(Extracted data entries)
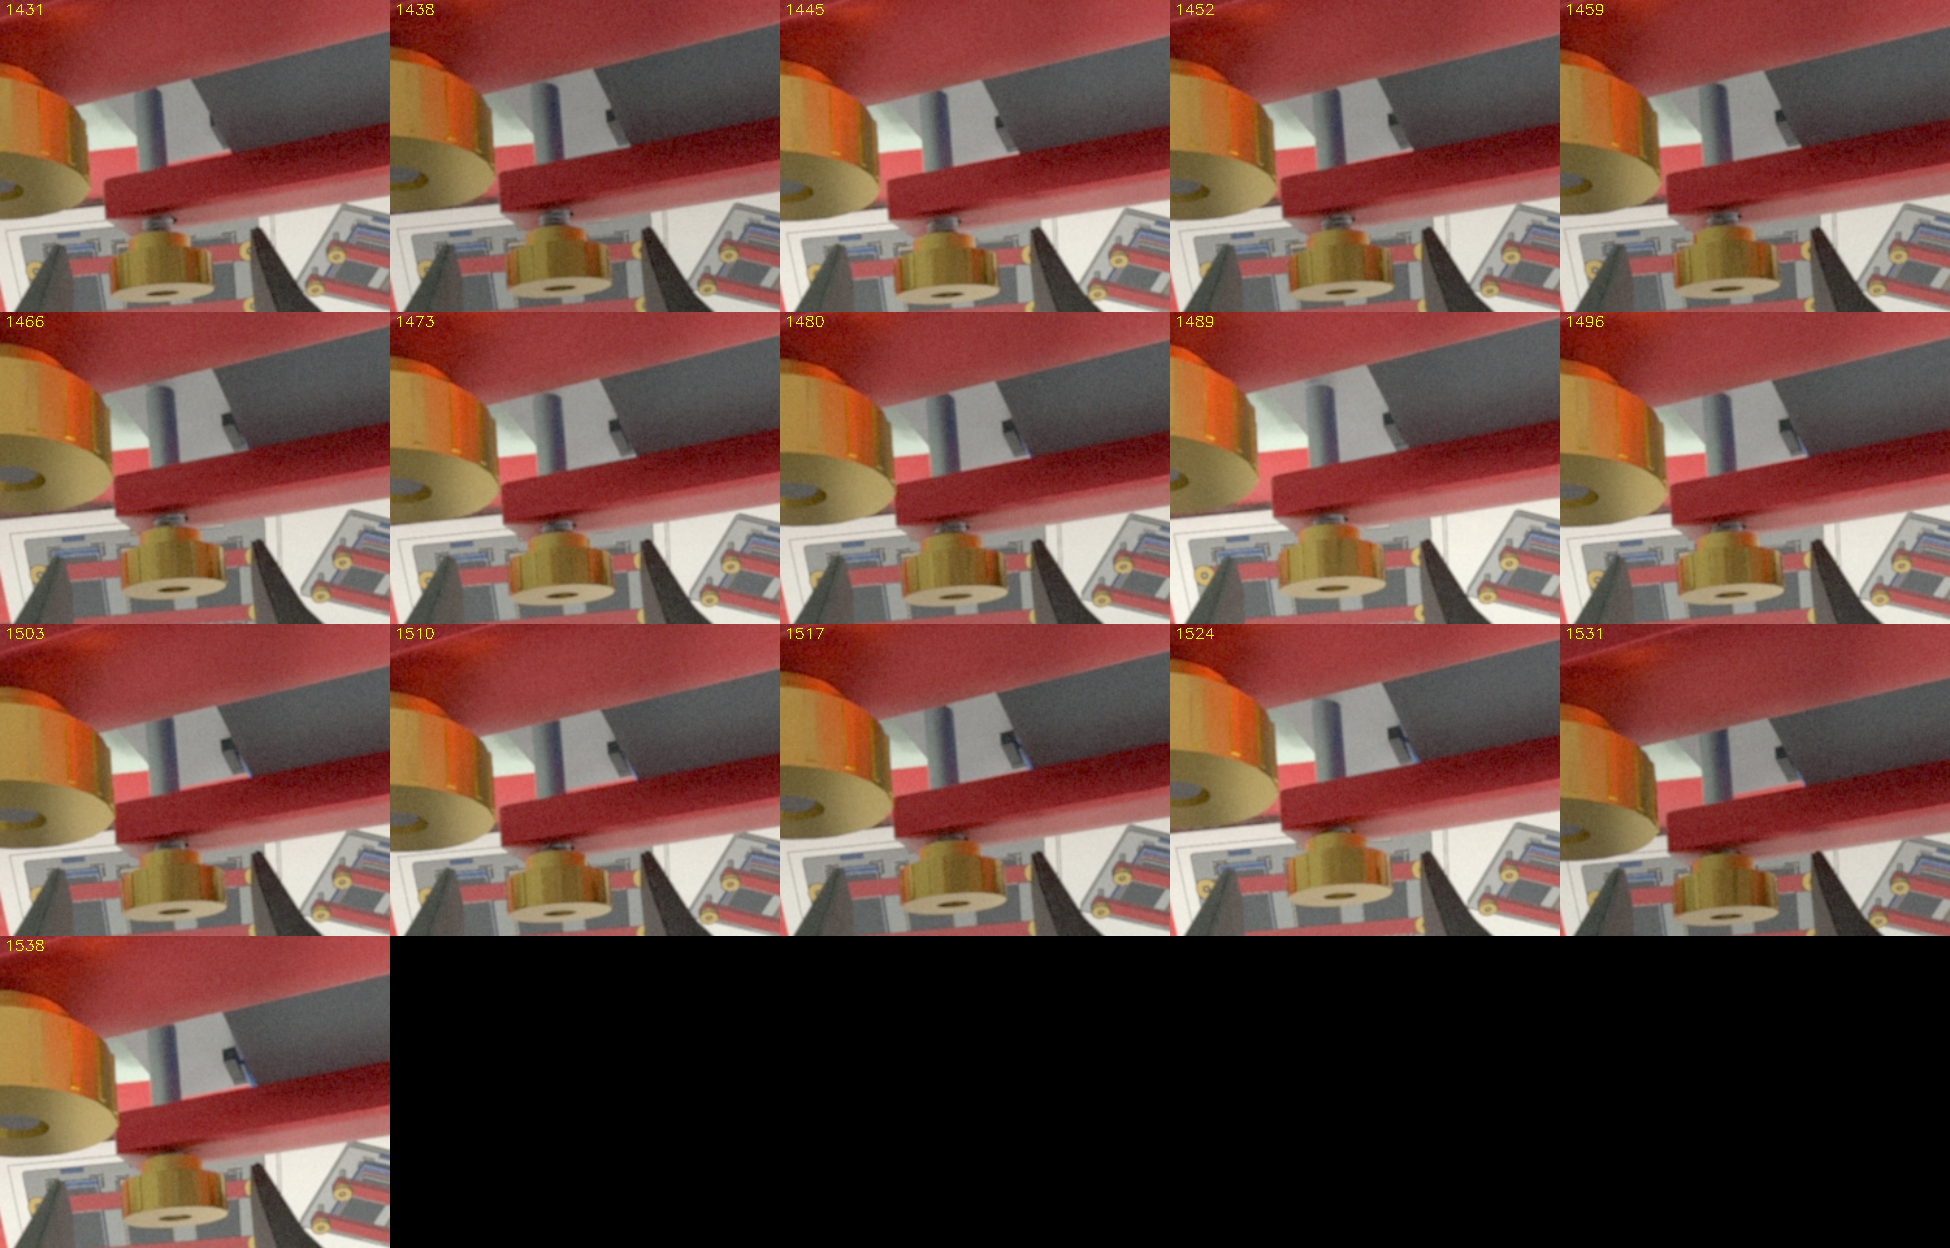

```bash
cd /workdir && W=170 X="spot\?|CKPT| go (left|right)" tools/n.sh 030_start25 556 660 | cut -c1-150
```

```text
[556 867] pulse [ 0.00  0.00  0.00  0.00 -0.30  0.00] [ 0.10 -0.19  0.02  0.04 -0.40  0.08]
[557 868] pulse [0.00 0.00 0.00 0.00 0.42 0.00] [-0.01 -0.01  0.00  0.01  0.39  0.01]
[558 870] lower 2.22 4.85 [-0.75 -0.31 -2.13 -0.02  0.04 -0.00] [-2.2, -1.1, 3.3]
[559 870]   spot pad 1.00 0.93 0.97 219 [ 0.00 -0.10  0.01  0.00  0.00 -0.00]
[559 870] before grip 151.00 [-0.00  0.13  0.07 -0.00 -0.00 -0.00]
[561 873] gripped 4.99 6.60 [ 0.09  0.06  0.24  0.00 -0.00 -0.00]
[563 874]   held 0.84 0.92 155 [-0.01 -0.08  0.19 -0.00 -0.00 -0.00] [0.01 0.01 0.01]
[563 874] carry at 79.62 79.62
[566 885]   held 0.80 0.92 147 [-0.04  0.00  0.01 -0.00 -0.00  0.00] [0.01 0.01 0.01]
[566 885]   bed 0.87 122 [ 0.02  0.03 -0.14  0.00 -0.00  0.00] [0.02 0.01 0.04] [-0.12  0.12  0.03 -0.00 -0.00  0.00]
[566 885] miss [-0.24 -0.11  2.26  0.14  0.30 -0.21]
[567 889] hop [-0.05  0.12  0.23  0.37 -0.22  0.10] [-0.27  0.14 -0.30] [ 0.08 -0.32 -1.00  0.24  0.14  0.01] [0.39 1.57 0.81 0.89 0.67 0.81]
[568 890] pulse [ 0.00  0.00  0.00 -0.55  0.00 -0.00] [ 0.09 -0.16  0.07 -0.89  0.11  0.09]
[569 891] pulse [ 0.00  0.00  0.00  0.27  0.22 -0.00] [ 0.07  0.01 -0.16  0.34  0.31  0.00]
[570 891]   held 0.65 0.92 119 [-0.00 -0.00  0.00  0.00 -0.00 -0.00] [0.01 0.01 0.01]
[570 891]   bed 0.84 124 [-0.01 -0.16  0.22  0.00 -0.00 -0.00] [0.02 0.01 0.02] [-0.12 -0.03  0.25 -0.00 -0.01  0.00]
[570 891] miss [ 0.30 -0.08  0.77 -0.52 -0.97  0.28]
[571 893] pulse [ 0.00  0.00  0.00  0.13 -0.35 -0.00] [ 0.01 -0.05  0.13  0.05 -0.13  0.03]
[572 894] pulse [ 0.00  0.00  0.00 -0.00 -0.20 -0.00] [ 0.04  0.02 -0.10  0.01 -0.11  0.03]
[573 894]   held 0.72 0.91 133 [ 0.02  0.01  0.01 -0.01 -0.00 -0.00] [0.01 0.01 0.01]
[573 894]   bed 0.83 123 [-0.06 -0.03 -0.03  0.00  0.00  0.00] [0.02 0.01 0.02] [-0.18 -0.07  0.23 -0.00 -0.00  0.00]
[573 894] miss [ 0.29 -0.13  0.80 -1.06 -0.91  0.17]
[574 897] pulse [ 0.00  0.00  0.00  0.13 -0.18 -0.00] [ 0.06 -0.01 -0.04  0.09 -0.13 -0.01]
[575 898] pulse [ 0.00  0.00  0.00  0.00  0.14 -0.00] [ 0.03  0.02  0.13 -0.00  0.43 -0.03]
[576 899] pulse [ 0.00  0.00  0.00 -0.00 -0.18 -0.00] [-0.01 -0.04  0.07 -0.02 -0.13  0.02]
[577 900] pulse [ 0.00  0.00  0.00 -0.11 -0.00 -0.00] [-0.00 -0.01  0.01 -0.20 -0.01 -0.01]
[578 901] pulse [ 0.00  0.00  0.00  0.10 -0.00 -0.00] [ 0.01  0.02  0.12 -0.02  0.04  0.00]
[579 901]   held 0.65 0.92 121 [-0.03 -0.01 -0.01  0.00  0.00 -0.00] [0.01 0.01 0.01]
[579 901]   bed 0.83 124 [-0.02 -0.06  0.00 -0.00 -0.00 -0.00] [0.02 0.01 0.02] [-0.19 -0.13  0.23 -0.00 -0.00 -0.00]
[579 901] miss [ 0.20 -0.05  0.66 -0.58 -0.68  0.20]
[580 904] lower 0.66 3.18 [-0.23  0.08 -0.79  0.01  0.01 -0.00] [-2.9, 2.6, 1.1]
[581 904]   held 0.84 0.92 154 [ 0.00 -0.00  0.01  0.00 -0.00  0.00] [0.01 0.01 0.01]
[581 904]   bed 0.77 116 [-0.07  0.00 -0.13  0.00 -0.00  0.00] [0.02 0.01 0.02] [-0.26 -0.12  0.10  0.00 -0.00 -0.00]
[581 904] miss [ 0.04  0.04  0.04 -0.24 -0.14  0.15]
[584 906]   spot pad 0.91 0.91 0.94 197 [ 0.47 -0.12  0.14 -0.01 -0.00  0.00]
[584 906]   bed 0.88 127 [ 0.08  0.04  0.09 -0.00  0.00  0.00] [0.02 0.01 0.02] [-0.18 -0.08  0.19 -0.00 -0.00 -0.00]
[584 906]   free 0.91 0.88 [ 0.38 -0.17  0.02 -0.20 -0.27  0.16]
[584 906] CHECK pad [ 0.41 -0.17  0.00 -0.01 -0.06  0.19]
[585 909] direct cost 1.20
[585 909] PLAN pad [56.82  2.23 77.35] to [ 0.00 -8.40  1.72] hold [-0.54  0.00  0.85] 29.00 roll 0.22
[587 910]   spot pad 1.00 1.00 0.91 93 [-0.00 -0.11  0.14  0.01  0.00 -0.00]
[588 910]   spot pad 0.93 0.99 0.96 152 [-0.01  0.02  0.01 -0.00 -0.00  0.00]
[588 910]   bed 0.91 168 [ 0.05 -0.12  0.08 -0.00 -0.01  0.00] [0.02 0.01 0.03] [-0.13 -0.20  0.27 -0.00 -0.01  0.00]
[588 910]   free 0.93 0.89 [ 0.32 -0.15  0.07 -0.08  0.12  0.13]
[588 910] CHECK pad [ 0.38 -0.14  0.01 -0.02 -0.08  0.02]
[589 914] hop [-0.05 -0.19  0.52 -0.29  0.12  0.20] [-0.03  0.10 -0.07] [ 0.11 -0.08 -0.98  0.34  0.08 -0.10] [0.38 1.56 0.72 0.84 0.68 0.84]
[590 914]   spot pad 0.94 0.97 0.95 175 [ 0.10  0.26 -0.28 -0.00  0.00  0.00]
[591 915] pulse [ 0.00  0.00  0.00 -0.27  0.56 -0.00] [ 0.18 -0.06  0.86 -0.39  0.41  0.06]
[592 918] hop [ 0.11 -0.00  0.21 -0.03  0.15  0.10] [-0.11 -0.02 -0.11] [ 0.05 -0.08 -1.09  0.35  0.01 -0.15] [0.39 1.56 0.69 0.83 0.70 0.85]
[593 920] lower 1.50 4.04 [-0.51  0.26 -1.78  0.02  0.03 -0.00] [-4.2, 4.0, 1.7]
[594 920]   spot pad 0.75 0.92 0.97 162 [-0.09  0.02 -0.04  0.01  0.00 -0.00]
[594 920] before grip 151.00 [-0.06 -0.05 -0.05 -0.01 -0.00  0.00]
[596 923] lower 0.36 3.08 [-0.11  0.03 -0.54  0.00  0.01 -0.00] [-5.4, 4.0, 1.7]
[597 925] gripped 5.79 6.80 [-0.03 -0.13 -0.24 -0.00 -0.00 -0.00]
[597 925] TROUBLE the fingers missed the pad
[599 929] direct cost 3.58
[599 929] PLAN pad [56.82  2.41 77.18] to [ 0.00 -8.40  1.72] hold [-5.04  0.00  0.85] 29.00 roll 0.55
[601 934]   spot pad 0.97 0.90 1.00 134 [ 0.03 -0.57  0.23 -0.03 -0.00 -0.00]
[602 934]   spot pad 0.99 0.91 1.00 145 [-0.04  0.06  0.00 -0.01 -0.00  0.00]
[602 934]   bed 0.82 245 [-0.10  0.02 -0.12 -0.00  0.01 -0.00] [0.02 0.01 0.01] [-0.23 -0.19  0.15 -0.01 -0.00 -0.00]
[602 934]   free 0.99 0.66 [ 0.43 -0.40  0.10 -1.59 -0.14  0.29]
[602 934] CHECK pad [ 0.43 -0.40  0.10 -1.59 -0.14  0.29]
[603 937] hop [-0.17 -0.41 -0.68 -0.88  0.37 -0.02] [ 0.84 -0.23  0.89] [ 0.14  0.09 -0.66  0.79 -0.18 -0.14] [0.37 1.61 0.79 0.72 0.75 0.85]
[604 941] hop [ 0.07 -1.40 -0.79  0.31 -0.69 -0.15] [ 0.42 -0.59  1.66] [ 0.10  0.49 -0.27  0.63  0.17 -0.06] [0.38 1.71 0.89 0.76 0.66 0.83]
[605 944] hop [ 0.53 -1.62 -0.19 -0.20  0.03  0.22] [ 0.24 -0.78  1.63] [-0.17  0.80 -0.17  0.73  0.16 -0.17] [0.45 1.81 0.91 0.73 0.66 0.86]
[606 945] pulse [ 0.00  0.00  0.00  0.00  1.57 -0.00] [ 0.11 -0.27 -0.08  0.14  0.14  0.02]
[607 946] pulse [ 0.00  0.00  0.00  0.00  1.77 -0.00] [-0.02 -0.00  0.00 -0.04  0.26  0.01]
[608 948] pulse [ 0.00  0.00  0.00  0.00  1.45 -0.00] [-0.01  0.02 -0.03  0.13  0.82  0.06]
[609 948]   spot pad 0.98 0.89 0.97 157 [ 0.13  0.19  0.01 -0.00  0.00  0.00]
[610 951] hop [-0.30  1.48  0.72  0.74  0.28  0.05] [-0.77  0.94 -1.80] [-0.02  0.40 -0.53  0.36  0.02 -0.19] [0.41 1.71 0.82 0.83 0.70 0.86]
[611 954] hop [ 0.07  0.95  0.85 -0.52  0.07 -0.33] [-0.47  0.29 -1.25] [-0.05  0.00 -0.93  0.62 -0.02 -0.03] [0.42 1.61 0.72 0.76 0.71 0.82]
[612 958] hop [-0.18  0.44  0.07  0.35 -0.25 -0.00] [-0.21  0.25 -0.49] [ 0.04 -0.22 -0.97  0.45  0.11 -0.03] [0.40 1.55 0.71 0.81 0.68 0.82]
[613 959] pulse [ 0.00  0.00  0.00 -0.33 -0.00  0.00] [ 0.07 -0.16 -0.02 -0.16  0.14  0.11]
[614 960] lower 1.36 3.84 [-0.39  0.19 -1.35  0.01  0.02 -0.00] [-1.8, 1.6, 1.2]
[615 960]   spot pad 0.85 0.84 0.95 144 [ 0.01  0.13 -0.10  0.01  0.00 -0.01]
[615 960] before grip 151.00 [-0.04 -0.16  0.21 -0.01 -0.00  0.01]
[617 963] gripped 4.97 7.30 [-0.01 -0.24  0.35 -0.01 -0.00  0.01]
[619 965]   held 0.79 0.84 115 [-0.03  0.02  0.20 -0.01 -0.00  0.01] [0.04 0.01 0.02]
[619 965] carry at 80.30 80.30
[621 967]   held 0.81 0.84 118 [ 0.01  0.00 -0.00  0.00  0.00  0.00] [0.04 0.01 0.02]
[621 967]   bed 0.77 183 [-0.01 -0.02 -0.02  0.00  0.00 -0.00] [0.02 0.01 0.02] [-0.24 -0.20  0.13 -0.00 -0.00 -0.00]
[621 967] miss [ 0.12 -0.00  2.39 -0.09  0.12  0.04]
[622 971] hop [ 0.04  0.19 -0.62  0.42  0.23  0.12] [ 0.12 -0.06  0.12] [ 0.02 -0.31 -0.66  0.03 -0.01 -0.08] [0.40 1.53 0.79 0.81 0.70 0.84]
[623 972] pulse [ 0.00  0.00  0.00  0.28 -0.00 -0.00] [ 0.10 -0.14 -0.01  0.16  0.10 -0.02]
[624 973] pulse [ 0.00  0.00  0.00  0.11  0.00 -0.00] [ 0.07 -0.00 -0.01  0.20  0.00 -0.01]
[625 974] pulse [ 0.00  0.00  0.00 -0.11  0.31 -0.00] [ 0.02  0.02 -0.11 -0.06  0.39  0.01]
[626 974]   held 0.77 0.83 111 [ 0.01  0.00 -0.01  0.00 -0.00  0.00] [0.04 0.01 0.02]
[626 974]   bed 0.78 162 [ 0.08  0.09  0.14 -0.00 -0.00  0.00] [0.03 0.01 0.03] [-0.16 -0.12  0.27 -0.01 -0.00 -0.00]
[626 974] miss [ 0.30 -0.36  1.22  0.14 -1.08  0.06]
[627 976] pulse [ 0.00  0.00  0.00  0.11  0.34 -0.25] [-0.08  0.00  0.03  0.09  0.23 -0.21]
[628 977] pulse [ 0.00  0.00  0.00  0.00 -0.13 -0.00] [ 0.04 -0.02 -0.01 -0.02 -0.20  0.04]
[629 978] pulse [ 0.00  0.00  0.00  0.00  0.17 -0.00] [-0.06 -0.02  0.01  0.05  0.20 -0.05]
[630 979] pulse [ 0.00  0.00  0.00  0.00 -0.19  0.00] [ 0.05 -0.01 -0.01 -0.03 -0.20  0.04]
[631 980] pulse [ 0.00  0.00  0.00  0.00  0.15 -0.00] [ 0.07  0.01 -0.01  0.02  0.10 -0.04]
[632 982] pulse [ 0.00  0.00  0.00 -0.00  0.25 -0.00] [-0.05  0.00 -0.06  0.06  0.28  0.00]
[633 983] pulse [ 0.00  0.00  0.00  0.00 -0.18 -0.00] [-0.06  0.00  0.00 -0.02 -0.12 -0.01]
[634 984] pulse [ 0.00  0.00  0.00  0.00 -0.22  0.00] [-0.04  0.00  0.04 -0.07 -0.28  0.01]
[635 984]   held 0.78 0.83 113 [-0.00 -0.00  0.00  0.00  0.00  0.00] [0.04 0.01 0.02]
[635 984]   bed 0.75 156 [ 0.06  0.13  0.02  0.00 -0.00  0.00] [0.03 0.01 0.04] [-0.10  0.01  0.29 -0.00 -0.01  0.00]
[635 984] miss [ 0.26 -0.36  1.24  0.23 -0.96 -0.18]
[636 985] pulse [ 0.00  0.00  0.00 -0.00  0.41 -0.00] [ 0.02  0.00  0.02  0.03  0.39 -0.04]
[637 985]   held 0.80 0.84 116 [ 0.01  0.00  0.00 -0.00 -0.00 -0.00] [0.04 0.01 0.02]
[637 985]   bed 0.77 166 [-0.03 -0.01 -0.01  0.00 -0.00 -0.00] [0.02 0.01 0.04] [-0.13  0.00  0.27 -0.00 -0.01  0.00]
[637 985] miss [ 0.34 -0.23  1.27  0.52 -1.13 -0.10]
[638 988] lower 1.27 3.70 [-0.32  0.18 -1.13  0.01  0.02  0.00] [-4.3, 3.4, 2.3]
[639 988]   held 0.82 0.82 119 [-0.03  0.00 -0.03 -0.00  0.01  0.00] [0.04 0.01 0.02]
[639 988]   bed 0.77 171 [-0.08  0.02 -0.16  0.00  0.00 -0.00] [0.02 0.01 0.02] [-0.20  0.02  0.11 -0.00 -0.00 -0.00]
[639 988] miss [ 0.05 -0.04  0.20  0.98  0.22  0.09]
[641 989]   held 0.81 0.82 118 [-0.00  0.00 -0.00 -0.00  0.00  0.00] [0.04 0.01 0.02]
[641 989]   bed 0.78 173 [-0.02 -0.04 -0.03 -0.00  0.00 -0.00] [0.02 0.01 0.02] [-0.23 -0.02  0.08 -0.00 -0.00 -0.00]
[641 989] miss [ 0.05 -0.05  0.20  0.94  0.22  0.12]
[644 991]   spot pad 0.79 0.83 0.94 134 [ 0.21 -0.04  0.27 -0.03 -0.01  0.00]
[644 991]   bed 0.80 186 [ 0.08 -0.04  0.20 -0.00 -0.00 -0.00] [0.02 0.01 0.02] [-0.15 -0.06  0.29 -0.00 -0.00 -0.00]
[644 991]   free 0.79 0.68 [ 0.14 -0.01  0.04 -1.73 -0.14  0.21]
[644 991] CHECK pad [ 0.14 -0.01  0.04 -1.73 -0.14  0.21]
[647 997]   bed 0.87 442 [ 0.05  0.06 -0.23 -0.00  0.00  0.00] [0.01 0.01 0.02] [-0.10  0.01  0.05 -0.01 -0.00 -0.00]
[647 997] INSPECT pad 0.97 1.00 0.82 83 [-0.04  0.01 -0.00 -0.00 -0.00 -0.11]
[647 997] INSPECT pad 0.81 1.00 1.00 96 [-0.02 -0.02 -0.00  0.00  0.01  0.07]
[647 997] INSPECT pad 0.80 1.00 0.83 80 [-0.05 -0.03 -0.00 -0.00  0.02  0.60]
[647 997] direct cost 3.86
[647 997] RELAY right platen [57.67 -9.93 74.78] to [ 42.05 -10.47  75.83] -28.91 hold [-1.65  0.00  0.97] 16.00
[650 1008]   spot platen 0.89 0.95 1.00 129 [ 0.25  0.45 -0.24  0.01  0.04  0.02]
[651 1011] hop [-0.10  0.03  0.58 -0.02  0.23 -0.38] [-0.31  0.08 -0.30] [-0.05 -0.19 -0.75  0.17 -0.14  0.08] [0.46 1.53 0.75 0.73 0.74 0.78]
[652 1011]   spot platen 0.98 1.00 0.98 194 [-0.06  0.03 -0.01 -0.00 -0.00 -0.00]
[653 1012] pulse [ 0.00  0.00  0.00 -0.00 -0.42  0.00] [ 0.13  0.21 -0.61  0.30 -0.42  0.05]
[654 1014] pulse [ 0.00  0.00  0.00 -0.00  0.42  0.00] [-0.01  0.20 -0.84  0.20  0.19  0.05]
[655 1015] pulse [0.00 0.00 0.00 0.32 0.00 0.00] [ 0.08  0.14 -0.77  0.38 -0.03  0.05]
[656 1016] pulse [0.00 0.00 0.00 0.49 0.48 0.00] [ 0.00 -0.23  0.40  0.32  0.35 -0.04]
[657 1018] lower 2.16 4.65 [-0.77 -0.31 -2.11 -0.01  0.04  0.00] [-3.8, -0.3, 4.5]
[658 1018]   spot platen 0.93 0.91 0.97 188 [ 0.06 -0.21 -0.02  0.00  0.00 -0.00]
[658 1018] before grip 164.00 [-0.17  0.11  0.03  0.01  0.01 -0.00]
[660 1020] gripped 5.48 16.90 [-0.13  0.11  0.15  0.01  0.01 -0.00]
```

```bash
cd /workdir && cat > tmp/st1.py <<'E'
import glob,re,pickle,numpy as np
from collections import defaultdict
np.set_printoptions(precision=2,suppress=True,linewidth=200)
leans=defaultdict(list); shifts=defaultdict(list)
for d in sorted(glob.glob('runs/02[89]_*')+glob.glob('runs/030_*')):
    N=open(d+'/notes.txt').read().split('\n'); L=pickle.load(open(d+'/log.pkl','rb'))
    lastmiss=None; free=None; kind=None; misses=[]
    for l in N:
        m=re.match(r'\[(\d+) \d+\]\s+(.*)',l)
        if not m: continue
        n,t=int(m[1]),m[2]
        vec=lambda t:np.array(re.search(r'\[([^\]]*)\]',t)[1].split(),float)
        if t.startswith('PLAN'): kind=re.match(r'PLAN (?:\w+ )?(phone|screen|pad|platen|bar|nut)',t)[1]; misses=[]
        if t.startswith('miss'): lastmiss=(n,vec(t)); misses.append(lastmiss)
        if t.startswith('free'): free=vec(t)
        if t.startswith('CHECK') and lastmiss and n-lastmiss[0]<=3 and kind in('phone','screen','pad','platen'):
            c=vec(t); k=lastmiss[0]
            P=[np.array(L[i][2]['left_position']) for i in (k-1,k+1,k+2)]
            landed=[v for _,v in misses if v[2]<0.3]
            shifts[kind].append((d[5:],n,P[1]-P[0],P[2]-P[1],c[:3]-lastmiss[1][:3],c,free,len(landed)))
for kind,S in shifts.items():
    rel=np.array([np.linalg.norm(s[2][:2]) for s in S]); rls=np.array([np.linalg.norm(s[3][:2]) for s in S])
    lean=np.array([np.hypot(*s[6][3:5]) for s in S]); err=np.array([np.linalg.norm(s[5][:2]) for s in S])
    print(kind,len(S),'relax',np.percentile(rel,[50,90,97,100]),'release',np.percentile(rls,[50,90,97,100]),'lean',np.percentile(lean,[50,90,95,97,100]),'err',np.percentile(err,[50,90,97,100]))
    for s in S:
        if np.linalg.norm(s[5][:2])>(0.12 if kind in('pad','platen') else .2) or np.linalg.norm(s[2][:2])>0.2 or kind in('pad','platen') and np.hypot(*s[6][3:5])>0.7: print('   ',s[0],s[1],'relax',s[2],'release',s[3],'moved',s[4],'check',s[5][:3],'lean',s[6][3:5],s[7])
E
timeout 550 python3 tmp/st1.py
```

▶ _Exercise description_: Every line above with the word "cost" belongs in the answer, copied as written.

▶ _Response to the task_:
[585 909] direct cost 1.20
[599 929] direct cost 3.58
[647 997] direct cost 3.86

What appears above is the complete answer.